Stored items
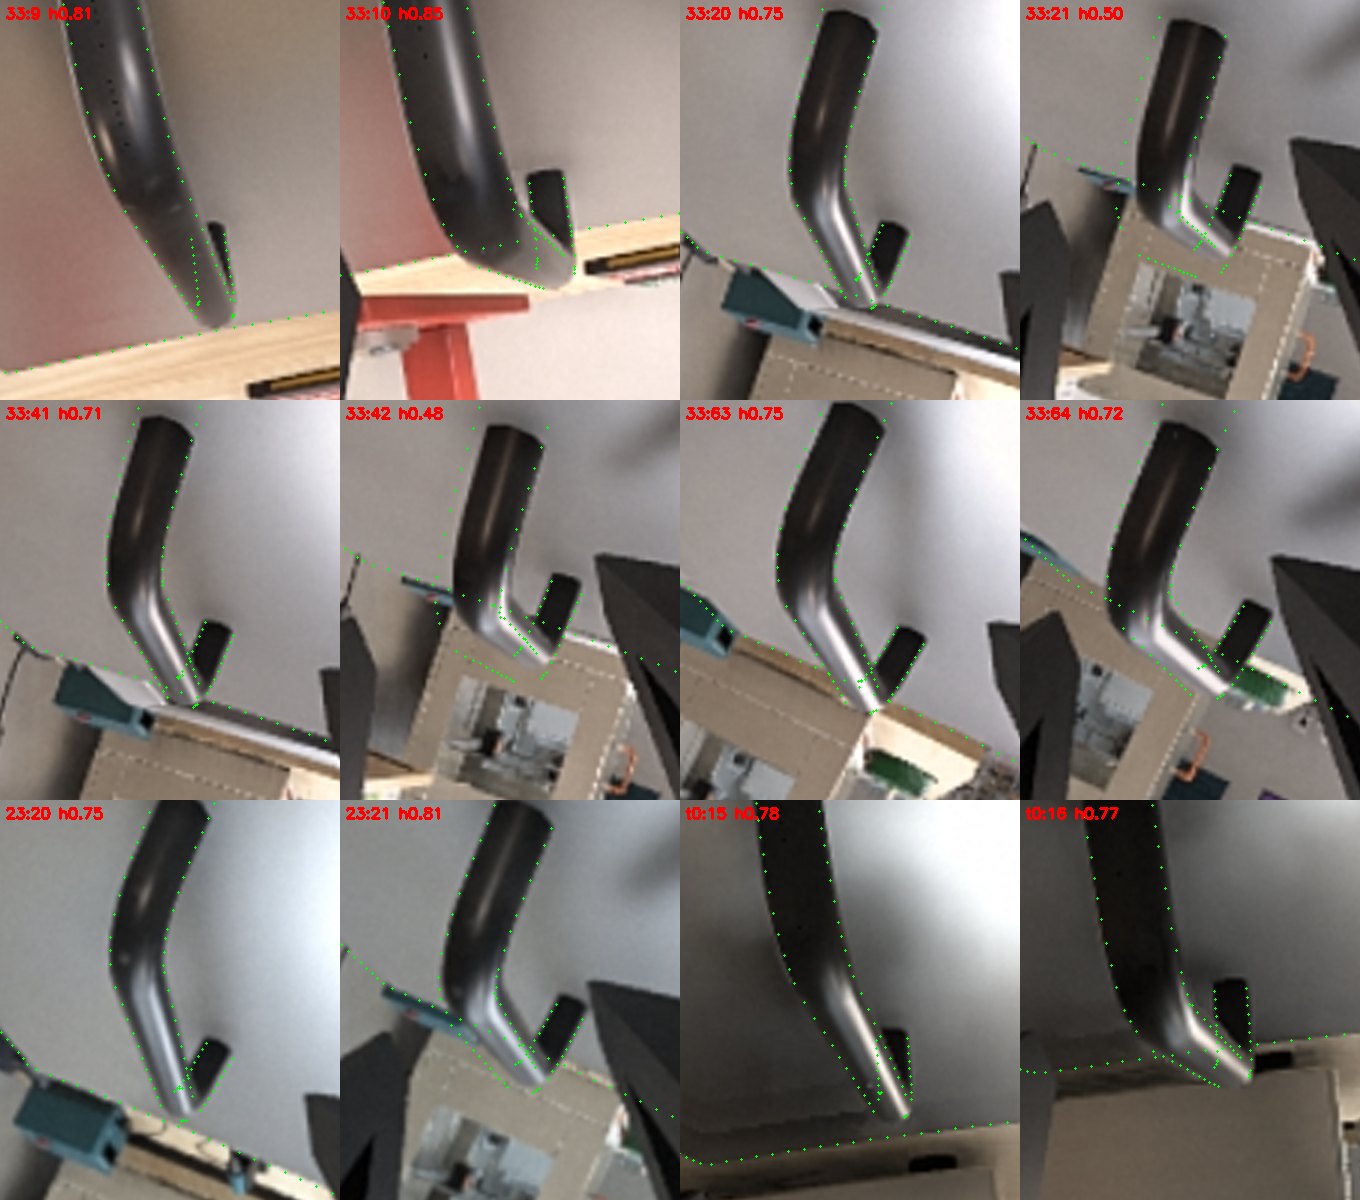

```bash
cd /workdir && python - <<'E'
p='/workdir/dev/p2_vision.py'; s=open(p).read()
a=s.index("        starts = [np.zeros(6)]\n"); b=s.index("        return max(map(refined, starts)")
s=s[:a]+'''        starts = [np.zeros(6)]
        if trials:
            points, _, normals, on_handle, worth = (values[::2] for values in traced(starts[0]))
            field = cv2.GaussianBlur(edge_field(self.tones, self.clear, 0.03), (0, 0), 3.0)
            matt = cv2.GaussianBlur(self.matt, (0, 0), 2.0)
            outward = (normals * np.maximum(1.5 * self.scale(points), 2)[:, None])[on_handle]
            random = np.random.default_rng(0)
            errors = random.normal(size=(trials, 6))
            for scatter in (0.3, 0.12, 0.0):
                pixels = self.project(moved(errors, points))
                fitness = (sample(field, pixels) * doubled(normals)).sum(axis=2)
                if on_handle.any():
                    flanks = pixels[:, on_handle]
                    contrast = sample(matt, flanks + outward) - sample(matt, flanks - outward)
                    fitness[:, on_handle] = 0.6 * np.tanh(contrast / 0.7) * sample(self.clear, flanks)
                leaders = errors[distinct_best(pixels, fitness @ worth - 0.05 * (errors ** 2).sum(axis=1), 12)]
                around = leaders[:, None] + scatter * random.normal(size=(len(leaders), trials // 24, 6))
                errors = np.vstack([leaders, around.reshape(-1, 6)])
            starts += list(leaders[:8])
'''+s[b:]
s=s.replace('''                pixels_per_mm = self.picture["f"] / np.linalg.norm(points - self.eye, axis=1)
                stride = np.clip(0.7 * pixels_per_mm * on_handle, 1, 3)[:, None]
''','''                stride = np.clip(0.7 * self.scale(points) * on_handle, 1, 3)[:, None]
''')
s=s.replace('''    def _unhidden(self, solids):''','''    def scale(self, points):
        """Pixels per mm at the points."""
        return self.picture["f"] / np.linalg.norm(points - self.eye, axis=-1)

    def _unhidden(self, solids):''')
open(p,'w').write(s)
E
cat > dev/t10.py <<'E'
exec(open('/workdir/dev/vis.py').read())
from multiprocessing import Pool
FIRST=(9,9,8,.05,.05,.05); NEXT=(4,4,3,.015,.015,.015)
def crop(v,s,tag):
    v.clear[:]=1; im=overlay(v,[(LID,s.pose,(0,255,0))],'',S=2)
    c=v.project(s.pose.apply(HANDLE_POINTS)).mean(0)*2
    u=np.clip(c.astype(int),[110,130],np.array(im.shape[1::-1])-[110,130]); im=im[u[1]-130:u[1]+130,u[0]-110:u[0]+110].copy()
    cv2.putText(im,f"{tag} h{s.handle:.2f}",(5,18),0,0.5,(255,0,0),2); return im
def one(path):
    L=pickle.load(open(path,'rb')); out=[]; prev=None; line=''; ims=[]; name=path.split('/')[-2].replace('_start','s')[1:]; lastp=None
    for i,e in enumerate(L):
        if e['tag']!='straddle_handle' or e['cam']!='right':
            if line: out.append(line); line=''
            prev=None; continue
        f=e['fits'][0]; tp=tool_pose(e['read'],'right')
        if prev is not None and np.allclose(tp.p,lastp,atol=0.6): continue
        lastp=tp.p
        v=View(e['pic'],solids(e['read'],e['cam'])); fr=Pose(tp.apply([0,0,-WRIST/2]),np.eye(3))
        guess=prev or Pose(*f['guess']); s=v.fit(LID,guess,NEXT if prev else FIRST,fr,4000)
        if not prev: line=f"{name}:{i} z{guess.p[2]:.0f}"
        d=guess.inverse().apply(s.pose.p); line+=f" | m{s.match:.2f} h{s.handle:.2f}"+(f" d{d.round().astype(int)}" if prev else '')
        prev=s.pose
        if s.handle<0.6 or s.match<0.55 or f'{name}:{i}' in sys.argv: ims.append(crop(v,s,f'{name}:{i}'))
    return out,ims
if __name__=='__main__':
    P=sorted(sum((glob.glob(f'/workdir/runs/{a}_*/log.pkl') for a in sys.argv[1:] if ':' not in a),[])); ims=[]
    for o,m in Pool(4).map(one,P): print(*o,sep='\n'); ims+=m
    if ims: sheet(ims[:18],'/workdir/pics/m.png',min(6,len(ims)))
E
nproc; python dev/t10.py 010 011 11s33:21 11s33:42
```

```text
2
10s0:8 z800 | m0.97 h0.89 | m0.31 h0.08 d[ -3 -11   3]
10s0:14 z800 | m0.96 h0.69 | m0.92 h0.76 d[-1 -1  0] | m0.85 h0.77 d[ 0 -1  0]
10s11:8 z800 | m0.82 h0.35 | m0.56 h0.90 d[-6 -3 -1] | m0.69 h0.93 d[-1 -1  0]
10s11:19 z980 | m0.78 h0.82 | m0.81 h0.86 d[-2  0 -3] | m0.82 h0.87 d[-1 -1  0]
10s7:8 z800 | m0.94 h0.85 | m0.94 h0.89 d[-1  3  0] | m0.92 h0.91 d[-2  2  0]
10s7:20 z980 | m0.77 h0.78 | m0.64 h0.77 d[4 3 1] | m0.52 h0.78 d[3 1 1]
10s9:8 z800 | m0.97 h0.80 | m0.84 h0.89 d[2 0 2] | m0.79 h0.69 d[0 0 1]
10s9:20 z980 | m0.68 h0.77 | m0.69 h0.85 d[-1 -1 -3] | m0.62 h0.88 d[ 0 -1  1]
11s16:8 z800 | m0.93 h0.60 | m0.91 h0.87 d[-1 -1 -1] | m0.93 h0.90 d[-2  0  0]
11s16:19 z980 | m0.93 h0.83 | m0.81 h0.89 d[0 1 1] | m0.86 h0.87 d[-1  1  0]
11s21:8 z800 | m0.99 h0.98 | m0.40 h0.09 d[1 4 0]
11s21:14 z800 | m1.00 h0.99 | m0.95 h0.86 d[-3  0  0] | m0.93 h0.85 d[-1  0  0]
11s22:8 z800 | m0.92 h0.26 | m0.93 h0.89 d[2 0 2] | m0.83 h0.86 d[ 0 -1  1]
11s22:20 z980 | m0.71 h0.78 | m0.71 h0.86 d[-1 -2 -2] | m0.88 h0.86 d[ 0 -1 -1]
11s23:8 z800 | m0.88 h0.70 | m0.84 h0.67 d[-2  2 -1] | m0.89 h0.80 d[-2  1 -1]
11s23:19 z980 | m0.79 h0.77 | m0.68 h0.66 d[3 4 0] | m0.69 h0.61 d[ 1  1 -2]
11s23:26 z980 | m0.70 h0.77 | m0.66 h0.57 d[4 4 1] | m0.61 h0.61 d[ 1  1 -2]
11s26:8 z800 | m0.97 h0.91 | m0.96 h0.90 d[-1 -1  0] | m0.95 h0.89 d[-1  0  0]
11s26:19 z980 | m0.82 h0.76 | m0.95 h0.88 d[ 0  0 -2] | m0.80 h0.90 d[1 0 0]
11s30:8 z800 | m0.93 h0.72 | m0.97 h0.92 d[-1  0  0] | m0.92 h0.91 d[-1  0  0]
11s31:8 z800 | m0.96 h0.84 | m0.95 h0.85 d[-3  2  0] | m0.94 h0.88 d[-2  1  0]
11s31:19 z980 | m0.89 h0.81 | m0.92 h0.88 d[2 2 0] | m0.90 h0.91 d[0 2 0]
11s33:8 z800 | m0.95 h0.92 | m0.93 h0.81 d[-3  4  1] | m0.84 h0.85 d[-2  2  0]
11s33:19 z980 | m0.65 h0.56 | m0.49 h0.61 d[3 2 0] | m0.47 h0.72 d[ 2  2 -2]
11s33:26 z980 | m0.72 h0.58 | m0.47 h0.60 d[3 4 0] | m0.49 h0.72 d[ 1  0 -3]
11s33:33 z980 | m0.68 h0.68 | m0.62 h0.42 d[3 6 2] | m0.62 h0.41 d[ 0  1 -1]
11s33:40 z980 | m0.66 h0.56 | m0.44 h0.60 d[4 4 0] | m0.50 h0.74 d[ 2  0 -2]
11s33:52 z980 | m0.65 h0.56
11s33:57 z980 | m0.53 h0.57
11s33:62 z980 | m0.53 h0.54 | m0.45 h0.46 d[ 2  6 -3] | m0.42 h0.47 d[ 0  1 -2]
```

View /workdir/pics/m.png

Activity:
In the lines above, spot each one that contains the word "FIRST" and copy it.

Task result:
FIRST=(9,9,8,.05,.05,.05); NEXT=(4,4,3,.015,.015,.015)
        guess=prev or Pose(*f['guess']); s=v.fit(LID,guess,NEXT if prev else FIRST,fr,4000)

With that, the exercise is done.